Wednesday, April 15, 2026

Wild Turkey Numbers Falling

  


        Dennis Whiteside is a float-fishing guide who travels down a dozen or more streams across the Ozarks of Missouri each year, through all seasons.  He also is someone very knowledgeable about wild turkeys and he reports on what he sees through a survey that he turns in regularly to the state’s Department of Conservation.

         “I’ve done it for about 15 years, “he says, “I turn in the results on the form they gave me and I wonder why I do it. They have never responded in any way. This past spring and summer was the lowest number of turkeys I have ever seen while floating rivers with dozens of clients. Ten to fifteen years ago I would see lots of turkeys and hear lots of gobblers as we floated,” he told me. “Last spring I saw one hen with three poults, and heard only a few gobblers.”

         Dennis also counts numbers of turkeys on hunting trips and during spring drives through the Ozarks. We talked about how years back you would see eight or ten strutting gobblers and hens in March and April back in the reaches of green fields along timber edges. You could drive Ozark back roads and count a hundred turkeys in a dozen fields or less. He agrees with me that now such a sight is seldom seen… the turkeys are mostly gone from those places.

         I follow turkey populations in the Ozarks too, in five different counties. But I count them in December and January when turkeys group together in flocks assembled in winter gatherings close to where I live. They gather in a few places from adjacent lands of three hundred acres or more. One place they gather is along the lower Pomme de Terre River bottom above Truman Lake. About 20 years or so ago that river bottom field of thirty or forty acres had more turkeys in it than I could count, easily seventy to eighty birds. Last year there were between fifteen to twenty turkeys coming to the field each evening to feed, flying from the deep woods across the hills beyond the river. The decline in their numbers was little by little over the years, but numbers never as low as what I counted last spring. If those numbers I have seen in years past are compared to what I saw last winter, many areas have only about 20 percent of the flocks we had 15 to 20 years ago. 

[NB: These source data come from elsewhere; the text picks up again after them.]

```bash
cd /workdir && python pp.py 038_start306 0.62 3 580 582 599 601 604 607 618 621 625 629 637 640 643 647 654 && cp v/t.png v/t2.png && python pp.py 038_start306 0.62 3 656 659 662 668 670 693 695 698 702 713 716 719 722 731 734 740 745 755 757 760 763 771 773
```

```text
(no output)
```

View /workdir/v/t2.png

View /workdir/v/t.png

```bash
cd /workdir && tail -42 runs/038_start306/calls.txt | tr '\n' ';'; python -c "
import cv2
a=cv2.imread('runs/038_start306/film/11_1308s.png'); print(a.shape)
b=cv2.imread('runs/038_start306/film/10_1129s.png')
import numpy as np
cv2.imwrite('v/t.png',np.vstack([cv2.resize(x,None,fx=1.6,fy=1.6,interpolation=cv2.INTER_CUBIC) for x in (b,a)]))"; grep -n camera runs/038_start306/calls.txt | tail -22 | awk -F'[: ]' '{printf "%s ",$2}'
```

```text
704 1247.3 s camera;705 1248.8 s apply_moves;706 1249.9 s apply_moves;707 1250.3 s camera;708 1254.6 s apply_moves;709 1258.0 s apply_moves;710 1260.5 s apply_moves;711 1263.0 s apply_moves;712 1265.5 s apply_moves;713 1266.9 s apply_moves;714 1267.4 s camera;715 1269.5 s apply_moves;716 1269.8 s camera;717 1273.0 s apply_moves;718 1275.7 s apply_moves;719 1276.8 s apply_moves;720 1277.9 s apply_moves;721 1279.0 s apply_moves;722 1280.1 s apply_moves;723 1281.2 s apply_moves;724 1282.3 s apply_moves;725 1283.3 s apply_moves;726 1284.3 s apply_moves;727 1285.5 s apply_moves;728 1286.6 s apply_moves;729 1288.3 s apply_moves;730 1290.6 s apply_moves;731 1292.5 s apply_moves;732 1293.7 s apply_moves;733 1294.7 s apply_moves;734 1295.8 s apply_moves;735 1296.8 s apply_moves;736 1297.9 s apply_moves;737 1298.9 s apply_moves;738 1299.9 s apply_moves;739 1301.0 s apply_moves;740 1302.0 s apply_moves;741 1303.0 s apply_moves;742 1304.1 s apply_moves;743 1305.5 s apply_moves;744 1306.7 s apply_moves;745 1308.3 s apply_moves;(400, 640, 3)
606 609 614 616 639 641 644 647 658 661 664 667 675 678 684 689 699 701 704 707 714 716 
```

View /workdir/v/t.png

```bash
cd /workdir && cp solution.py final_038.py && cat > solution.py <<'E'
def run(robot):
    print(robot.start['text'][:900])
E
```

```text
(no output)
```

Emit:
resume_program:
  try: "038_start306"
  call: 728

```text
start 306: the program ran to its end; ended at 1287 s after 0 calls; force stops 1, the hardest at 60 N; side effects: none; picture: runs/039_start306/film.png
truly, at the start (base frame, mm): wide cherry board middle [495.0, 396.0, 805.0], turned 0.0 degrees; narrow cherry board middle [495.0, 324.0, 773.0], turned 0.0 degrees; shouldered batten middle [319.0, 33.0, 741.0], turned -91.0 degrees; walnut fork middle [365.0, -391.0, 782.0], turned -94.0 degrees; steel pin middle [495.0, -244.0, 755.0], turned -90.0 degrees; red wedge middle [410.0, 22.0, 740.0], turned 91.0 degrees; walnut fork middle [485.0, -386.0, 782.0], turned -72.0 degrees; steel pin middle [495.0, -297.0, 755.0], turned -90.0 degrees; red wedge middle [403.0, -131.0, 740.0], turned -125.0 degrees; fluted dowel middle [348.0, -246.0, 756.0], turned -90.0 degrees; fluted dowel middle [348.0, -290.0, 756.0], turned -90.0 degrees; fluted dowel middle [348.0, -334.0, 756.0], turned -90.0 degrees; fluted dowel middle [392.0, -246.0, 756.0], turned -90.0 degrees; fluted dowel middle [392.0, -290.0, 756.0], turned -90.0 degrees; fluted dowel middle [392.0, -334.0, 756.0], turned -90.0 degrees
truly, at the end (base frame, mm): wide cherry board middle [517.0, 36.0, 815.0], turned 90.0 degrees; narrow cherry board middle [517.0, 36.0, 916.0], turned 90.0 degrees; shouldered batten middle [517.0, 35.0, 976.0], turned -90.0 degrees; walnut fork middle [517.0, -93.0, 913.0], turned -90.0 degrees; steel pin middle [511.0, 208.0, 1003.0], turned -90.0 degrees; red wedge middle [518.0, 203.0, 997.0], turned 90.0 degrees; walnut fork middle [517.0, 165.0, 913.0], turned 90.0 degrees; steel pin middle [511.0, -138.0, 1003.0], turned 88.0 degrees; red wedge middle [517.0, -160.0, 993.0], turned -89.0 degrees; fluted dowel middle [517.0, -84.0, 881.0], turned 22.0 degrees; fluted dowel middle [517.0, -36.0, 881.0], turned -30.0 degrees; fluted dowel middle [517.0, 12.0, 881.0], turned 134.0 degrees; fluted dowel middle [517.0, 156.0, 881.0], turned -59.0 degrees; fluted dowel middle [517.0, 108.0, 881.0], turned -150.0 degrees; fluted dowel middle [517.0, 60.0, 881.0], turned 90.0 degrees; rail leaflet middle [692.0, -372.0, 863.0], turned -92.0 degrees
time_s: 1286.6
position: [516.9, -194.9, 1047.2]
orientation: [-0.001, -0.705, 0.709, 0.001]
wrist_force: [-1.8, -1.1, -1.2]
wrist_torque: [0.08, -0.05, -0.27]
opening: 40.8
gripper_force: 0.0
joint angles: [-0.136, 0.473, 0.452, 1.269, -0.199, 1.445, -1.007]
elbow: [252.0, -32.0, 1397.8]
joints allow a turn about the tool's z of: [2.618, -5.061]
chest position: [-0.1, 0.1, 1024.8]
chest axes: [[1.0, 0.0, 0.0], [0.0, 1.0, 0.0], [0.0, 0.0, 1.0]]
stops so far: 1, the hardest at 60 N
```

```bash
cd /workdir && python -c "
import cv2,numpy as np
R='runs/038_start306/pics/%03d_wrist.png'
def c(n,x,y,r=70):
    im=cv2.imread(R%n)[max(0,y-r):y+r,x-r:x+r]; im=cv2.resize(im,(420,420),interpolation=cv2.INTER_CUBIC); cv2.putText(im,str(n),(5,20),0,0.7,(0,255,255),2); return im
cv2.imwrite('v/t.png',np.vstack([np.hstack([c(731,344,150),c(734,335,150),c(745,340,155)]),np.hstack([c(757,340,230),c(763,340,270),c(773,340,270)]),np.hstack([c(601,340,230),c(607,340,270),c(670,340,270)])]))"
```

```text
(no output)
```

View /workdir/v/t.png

         The Department of Conservation doesn’t have any idea what we have when it come to wild turkeys. I interviewed the director, Jason Sumner, a couple of months ago and he sat there and told me that there was an increase in turkey numbers this past year. To have the director of the Department say such a thing is ridiculous.

         He is not going to ever be out there counting flocks like Dennis and I do. He and the turkey biologist, Nick Oakley, echo the same refrain… that the alarming drop in wild turkey numbers is due to habitat loss and predators. As for the predators…the number of bobcats, hawks, owls and raccoons have remained constant and high for these past 10 years.

         And the idea that habitat loss is a factor is easily proved to be false. The five thousand acres around me is exactly the same as it was 10 years ago. National forestland is much the same as it has always been in terms of good or bad turkey habitat. But numbers of turkeys on my neighboring land are getting scarce! I once heard eleven gobblers about 12 years back within a square mile of my home. You might hear one or two now on an April morning, but they grow silent in May, easy for hunters to find, call and kill.

         Ten years ago on my place I was feeding seven long-bearded gobblers behind my home. Now there are none! The last single gobbler to feed there was three years ago. None since! I quit hunting several years ago because there are too many of us out killing turkeys in the spring and fall.

         Several southern states have changed season lengths; bag limits have been reduced and regulations altered. Missouri has done nothing and it is making turkey numbers pretty lean. To help the wild turkey in my area I have changed from a gun to a camera and I encourage hunters in the Ozarks to do the same. As for my advice for the Departments of Conservation in any Midwest state… Let the flocks alone in the fall or allow a one-week season only in October. Change youth season to the back end of the regular season. Set the regular season back one week. Shorten it to only two weekends. Allow only one gobbler in the spring for two years along with all of the above, and you’ll see recovery in wild turkey numbers. But the Missouri Department would never option for any of that because it would cause them to lose money through the loss of turkey tags. Their main goal is not wild turkeys, it is the sale of  wild turkey tags!